At our November 1999 meeting, Bill Joy, Chief Scientist of Sun Microsystems, Inc., discussed the journey from the Berkeley Software Distribution (BSD) of UNIX to the development of Jini technology. Bill's talk was a relaxed chat about the technologies that have been developed during this time, and how the open source movement has influenced them.

He talked about the state of computer science upon his arrival at Berkeley and how CS departments often thought that research consisted of theorem proving; not "experimental" computer science that consisted of building systems. A result of his time at Berkeley was the shift in perspective that computer scientists should be able to publish their code much as a physicist would publish a refereed paper-- both are the results of extensive research.

Bill talked about how TCP/IP became the standard Internet protocol because the same set of code was developed and honed by developers around the world. Whereas the OSI protocol stack was "supposed" to supplant TCP/IP, the latter prevailed because of its open source nature. At an early "connectathon," the code was tested for interoperability between around fifty different ports to different operating system environments. In contrast, the same exercise with the ISO protocols consisted of a test of fifty different implementations of the same specification-- a much more daunting problem.

Bill did muse that a weak point of the resulting TCP/IP protocols is that there is now no commonality in how to handle transactions and security because they were not planned and done in an ad hoc fashion. For example, we have HTTP and HTTPS, but how about SMTP and SMTPS for secure e-mail. We don't have these facilities because they were never properly layered.

Bill talked about his search for a "safe" programming language, knowing that C++, like C, was basically a "peek and poke" programming language that is fraught with the problems of languages that allow pointers into memory. Bill reviewed the all-too-familiar debugging session where one piece of code keeps a pointer, uses it later, and interprets what was a string as a floating point number-- say 3.7-- and now you start trying to figure out who else in the environment might have such a number floating around. Java enables programming that is safe from these problems, and also enables a world where one can freely send code around. Because Java is interpreted, the world only has to agree on an interpretation of the byte code. You don't need to have 502 tests between ports of the same code (as in the TCP/IP days), only tests of 50 implementations of the Java virtual machine.
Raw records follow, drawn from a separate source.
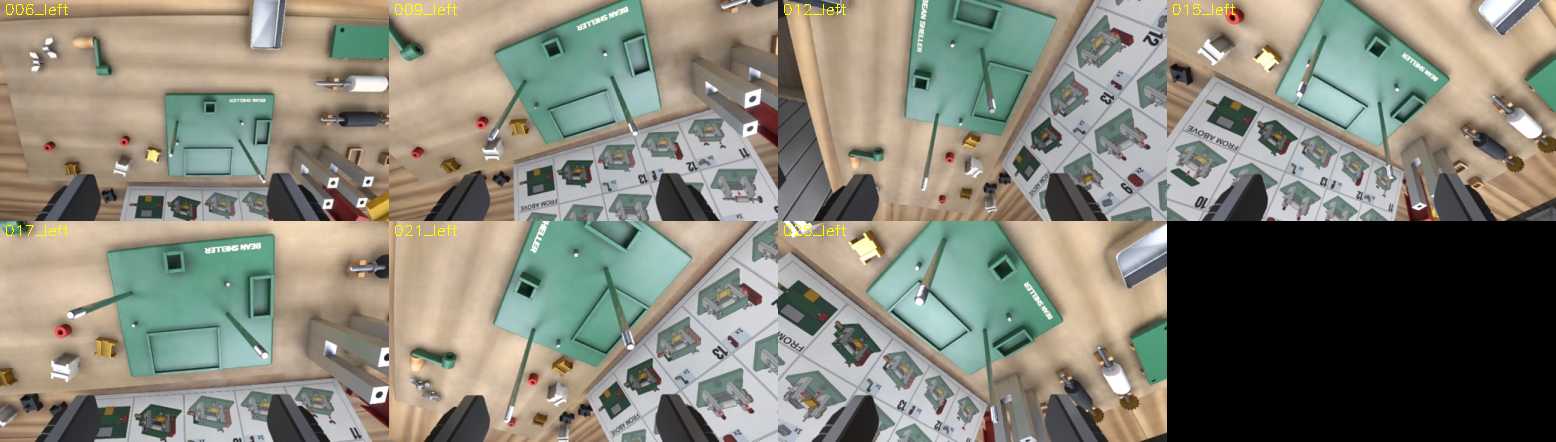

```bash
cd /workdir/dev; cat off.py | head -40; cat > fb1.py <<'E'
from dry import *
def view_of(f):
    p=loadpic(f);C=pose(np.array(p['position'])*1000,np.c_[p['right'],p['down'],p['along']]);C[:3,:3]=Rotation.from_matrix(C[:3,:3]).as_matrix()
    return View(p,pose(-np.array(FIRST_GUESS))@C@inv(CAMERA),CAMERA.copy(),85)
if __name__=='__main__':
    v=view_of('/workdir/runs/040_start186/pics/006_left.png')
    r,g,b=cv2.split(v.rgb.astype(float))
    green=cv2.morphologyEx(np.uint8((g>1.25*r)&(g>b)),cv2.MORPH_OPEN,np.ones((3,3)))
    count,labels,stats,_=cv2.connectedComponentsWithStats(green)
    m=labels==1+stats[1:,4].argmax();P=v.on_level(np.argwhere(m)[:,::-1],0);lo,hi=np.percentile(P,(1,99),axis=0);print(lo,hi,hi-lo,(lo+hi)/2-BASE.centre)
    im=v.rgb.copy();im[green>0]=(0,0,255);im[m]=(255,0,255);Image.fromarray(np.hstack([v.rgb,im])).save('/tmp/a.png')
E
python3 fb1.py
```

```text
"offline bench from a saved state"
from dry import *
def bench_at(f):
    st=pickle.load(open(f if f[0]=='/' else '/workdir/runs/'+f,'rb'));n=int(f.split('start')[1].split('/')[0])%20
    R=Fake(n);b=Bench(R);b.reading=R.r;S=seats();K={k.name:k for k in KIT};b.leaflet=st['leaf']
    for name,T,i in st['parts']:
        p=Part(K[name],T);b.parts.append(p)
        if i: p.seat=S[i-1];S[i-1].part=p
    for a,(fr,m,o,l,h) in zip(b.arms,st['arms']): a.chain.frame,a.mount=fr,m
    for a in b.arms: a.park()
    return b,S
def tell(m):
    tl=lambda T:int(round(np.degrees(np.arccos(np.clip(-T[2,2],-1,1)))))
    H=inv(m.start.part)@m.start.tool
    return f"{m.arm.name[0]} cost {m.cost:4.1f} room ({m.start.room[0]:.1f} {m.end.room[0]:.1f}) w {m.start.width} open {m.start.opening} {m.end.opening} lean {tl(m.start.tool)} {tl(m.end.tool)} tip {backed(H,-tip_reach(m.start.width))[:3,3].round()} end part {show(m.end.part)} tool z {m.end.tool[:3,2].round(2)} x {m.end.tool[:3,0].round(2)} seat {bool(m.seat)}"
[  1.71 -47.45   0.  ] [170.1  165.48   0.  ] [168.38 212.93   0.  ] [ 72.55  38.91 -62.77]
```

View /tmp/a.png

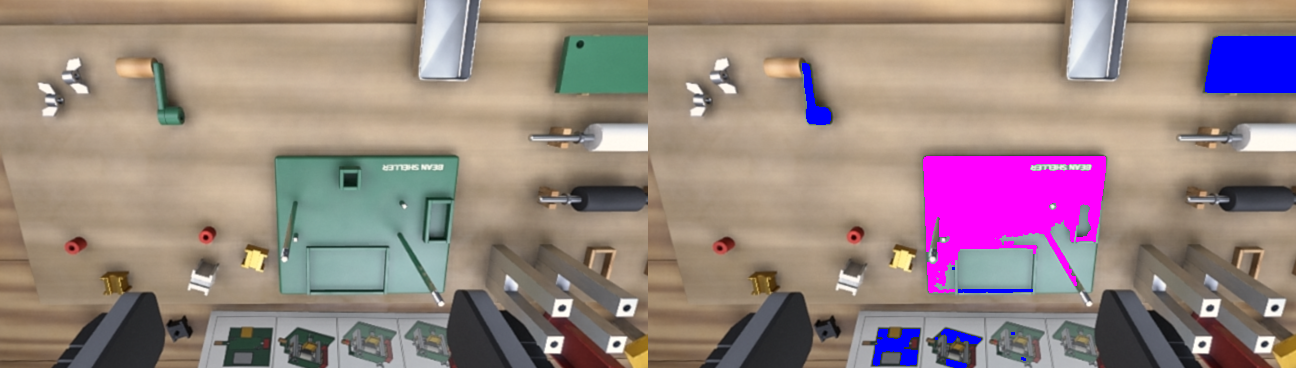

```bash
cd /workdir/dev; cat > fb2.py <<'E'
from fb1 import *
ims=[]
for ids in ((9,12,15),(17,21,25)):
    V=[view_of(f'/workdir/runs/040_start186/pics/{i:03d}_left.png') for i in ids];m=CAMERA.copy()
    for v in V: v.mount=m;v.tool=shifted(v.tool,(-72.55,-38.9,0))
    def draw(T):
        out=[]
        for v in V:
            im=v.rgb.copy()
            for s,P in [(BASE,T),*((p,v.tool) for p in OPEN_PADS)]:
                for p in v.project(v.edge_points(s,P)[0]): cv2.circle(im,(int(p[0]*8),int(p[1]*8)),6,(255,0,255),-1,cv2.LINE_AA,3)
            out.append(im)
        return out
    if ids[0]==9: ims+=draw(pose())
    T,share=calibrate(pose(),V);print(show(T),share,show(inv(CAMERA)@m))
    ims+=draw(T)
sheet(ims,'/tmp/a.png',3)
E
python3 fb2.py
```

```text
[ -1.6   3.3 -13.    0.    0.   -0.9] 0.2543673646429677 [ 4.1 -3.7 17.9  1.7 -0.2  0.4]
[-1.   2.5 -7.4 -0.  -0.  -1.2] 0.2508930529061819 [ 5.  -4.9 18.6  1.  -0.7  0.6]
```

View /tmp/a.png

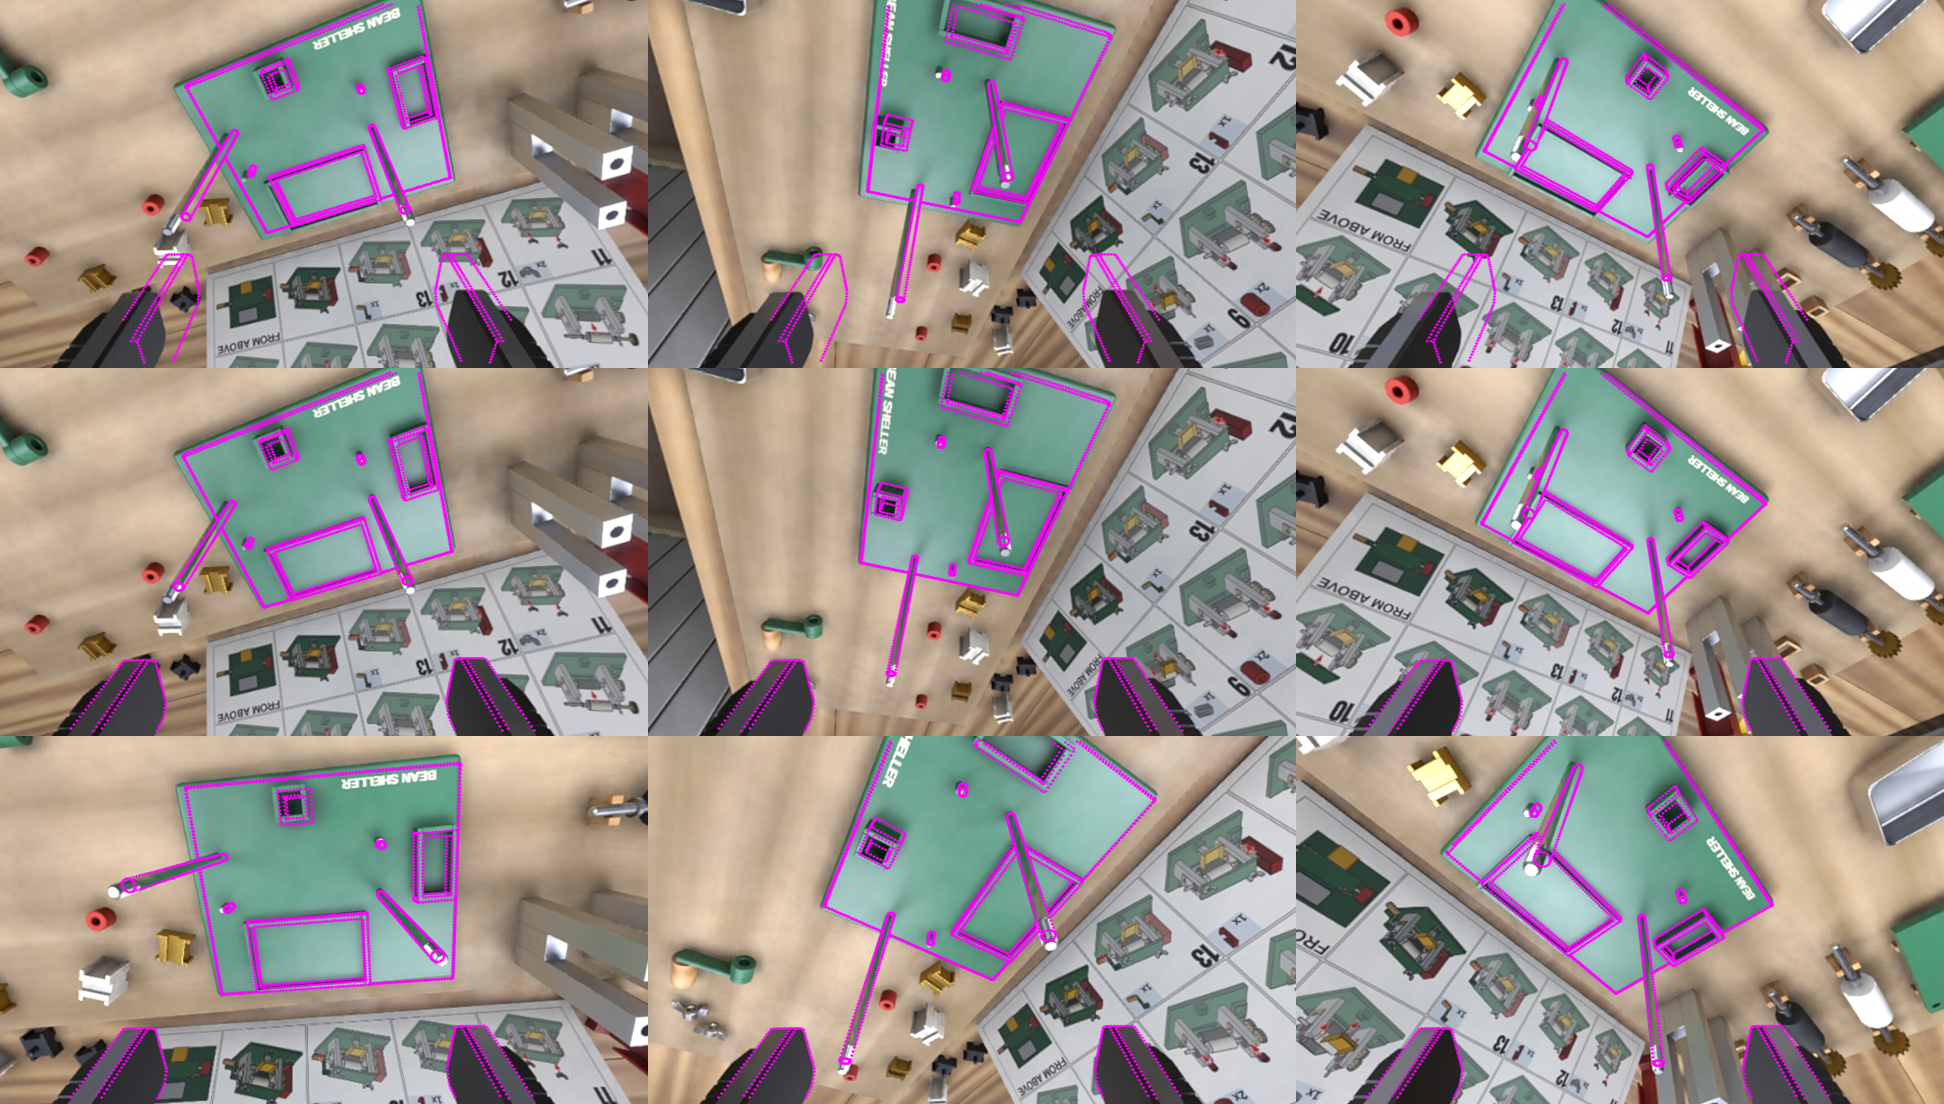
Bill closed with a discussion of the community source model of Jini, and how it contrasts with the "free" licensing used by other organizations, and with the licensing for Java that has required the courts for enforcement. The community source model limits access to code to those developing the system or application, and requires the developers to return the improvements to the community. The spirit of the community sourcing model is that you join the community, get access to the code, obey the rules, follow the compatibility tests, and don't abuse the trademarks. Bill compared Sun's community licensing strategy to the Visa model, where the various organizations providing credit cards to customers must interoperate with the Visa organization and follow their licensing terms to utilize the trademark. (Further information on Sun's licensing for Jini is available at

Apparently Bill enjoyed the meeting as much as we did, as he stayed way beyond his intended departure time answering questions for a good hour.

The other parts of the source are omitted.